10.10.2012 11:57, Andrzej Krzemienski wrote:
>> P.S. I just have wild idea - what about axioms for function's arguments?
>> i.e. not on types, but on values.
>> Maybe some kind of axiomatic_assert.
>> For instance that can be used to prevent pointers aliasing ("restrict"
>> keyword in C99):
>> void* memcpy( void* dest, const void* src, size_t count )
>> {
>> axiomatic_assert( do_not_overlap(dest,src,count) );
>> // ...
>> }
>>
> Is this not the same thing as preconditions in contract programming and
> Lorenzo's Boost.Contract library?
>

1. I have just looked to
http://www.open-std.org/jtc1/sc22/wg21/docs/papers/2006/n1962.html
referenced in Boost.Contract.
I assumed that it was not about performance, but only about runtime
checking. So, I am little bit surprised that it considers performance also.

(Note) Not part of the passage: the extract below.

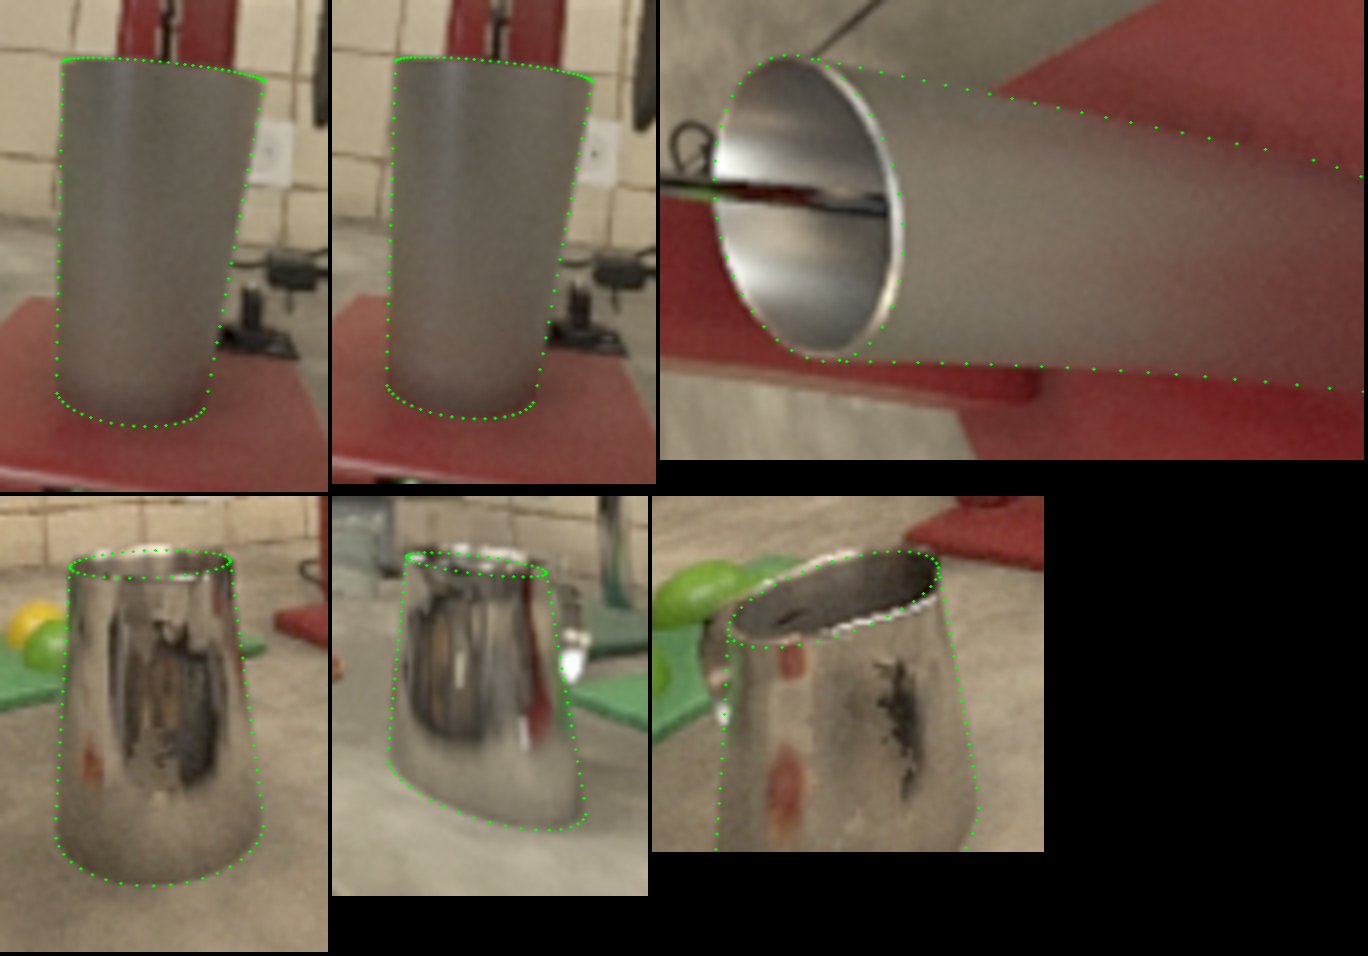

Anyway, I supposed that axiomatic_assert MUST never check it's
assertions - it is just pure language to talk with optimizer. And as for
concept's axioms, I think user legally (from the formal point of view)
can make axiomatic_assert on properties which are not true in general
case - so this is main difference.

There are cases, when checking of pre-conditions would make impossible
to achieve function's post-conditions (I think already mentioned here),
for instance:
a) multi-passing sequence represented by Input Iterator.
b) lower_bound: if check that it's input range is sorted, then
post-condition regarding number of logarithmic comparisons will be
broken. Maybe this is OK in unit-tests, but I don't think it is OK even
in Debug builds.

2. I don't think that Lorenzo's Boost.Contract library able to enable
any optimizations, at least while we don't have some kind of support
from compiler.
While main purpose of axiomatic_assert(which I think of) is
optimizability, like preventing pointers aliasing and so on.